Selama ini, anak-anak dianggap sebagai aset dan komoditas empuk. Barang tentu persepsi seperti ini berpotensi mereduksi hak anak-anak. Segala macam bentuk diskriminasi dihalalkan, asal mendatangkan keuntungan politis, sosial, serta finansial. Potret hitam masa depan anak-anak di negeri ini terekam jelas dari ragam kekerasan yang menimpa mereka. Komisi Nasional Perlindungan Anak Indonesia (Komnas Anak) membeberkan bahwa sepanjang 2010-2014, jumlah kekerasan terhadap anak cenderung signifikan. Berdasarkan pusat data dan informasi (Pusdatin) Komnas Anak, terdapat 21.689.797 kasus pelanggaran anak yang tersebar di 34 provinsi dan 179 kabupaten/kota.
Boleh dibilang, data ini menunjukkan gagalnya pemerintah, masyarakat, serta orang tua melindungi serta menghargai hak anak-anak Indonesia. Padahal, pemerintah telah meratifikasi Konvensi Hak Anak (Convention on the Right of the Child) Perserikatan Bangsa-Bangsa (PBB) dalam Keputusan Presiden Nomor 36 Tahun 1990. Konvensi tersebut seharusnya menjadi pijakan awal dalam mewujudkan proses pembelajaran berbasis hak anak (child rights-based approach of education). Termasuk juga melindungi anak-anak dari kekerasan fisik, mental, dan seksual. UU No 35 Tahun 2014 tentang Perlindungan Anak (UUPA) sebenarnya melarang setiap orang membiarkan anak-anak tanpa perlindungan. Apa pun alasannya, mereka tidak boleh ditelantarkan. Semangat utama konvensi dan regulasi ini mengandung upaya penyadaran dan peringatan bagi siapa saja untuk mengutamakan kepentingan anak-anak.

Hak Hidup
Sesungguhnya anak-anak dibekali dengan hak hidup, bertahan, serta mengembangkan diri. Anak-anak membutuhkan lingkungan yang menghargai eksistensi mereka dan menjamin pengembangan diri mereka secara holistik. Perkembangan anak-anak ditopang oleh iklim dan ekosistem yang kondusif. Dengan lingkungan yang bersih dan sehat, potensi mereka bisa dikembangkan secara dinamis.
Masih banyak anak di permukiman kumuh yang belum sepenuhnya menikmati hak-hak fundamental mereka. Beragam ketimpangan dan kepentingan justru menyudutkan mereka sebagai “anak tiri” di negeri sendiri.
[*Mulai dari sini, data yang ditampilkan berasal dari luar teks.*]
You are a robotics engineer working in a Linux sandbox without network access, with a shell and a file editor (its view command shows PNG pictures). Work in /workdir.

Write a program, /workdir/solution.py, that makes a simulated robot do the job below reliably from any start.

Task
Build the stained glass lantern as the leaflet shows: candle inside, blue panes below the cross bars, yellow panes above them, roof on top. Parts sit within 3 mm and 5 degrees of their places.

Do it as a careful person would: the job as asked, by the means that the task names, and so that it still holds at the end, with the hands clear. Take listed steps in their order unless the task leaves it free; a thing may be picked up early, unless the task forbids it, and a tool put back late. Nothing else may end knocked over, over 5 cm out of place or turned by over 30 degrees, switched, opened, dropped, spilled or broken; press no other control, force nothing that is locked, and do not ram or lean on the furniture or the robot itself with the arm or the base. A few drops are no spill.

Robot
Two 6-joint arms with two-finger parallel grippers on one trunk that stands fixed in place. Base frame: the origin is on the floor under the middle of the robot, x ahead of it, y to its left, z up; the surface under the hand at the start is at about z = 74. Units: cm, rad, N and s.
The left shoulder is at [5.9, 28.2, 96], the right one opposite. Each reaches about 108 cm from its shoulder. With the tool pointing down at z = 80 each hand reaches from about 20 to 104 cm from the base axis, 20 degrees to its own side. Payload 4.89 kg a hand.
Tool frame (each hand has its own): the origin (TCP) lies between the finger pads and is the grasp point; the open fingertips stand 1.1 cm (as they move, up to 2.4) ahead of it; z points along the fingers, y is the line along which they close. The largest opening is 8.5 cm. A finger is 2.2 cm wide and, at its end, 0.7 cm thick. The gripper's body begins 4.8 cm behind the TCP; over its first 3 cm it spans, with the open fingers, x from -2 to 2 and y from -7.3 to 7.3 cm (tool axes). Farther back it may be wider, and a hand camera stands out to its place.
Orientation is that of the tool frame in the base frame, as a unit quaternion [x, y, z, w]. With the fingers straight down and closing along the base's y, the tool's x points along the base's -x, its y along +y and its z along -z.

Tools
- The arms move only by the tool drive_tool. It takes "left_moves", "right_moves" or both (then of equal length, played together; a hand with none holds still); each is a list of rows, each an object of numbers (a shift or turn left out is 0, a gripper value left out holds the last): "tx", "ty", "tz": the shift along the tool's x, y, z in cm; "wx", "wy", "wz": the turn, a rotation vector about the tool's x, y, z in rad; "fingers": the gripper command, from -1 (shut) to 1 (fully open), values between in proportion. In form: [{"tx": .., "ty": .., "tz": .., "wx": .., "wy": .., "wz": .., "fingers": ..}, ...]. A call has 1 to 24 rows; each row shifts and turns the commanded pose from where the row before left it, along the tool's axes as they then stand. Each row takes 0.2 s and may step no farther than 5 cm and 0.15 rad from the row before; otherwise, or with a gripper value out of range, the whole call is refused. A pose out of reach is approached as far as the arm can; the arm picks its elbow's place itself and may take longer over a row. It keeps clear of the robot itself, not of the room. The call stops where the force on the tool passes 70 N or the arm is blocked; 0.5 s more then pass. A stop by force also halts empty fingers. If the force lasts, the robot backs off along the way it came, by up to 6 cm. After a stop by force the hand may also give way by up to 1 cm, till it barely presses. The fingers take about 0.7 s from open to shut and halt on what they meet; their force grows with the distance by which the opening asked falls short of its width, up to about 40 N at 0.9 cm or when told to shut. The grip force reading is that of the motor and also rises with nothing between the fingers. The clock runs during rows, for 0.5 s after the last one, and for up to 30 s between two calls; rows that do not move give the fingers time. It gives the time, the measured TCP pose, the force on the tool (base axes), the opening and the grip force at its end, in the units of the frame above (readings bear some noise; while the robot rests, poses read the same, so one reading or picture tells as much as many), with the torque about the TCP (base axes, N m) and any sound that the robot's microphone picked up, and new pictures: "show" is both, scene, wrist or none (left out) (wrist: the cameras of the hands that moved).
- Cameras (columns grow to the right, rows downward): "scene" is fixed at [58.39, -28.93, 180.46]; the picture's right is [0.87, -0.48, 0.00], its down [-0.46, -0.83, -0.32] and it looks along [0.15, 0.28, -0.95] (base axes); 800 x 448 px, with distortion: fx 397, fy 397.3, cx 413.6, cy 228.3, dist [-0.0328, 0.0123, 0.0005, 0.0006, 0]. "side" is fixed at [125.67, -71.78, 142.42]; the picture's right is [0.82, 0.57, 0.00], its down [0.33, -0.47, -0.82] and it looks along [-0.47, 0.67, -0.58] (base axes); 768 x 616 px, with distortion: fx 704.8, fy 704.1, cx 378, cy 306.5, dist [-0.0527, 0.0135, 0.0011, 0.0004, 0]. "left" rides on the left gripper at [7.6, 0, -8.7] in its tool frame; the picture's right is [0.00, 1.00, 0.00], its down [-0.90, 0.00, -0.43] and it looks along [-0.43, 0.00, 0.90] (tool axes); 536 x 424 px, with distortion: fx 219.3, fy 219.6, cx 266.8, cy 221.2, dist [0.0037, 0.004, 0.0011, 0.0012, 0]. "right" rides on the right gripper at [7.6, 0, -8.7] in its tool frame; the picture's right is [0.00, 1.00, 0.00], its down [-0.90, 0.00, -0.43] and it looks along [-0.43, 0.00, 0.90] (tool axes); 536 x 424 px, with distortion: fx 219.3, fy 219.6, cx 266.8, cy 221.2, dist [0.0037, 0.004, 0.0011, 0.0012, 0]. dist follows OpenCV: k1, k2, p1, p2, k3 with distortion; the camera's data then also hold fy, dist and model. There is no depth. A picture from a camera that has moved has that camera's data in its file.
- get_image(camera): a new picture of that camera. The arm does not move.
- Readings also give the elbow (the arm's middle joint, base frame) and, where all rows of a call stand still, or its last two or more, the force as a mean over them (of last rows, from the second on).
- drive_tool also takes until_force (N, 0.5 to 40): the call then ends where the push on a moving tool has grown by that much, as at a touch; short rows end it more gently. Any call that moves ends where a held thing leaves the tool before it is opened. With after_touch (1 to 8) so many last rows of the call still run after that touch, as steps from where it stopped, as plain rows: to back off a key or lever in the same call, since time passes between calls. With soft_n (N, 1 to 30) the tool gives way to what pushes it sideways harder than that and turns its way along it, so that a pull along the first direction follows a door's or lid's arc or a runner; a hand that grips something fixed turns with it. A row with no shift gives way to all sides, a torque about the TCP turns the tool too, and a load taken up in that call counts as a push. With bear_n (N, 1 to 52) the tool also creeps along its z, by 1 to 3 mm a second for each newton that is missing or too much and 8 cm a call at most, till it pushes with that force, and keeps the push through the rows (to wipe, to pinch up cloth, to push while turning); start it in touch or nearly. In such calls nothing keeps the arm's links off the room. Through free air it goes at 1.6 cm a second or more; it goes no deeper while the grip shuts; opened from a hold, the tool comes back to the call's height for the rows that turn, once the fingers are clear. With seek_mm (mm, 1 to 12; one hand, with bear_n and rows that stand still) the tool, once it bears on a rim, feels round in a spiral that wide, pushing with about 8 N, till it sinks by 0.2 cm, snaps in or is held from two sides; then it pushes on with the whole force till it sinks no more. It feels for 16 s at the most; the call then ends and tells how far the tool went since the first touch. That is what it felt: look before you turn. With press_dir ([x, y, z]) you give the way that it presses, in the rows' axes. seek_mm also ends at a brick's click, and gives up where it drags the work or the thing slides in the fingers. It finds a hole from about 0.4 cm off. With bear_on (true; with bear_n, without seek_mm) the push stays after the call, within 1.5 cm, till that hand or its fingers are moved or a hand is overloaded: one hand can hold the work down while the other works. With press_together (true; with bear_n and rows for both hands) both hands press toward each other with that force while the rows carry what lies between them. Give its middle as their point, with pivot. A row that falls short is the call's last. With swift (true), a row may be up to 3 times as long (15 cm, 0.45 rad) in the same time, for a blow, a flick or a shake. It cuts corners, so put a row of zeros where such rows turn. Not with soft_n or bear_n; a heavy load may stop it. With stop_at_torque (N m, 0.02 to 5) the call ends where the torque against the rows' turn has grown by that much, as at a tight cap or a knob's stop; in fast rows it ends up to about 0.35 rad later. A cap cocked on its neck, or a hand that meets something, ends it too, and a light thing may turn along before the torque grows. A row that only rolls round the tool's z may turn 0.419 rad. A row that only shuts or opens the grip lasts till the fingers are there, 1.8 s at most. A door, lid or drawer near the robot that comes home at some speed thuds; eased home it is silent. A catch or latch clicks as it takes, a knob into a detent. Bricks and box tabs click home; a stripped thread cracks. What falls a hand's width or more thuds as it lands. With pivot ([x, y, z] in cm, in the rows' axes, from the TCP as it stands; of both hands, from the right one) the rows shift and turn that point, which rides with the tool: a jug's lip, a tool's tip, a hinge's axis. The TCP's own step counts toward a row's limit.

Menanggapi fenomena ini, harus ada ikhtiar serius mengembangkan mekanisme penyelamatan anak-anak.
Baik pemerintah, masyarakat, maupun orang tua, dituntut mampu menjamin kesempatan yang sama bagi setiap anak untuk menikmati hak-hak mereka dengan leluasa. Penghormatan atas martabat mereka salah satu indikator utama negara dinyatakan sehat. Kasus-kasus pelanggaran hak anak selayaknya direspons secara proporsional, sehingga anak-anak terhindar dari segala bentuk tindak kekerasan (child abuse) dan diskriminasi.
Pemerintah dituntut bersikap responsif, berpikir inovatif, dan bertindak kreatif dalam meningkatkan kualitas hidup masyarakat di lingkungan permukimah kumuh. Pemerintah harus membangun infrastruktur dan reproduksi sosial bagi anak-anak, seperti fasilitas pengasuhan, crisis centre dan shelter, pusat kesehatan, air bersih, subsidi pangan bergizi dan energi, serta lingkungan huni sehat. Pemerintah bisa menggandeng swasta dalam memperbaiki permukiman kumuh melalui program-program CSR perusahaan yang mengemban misi sosial.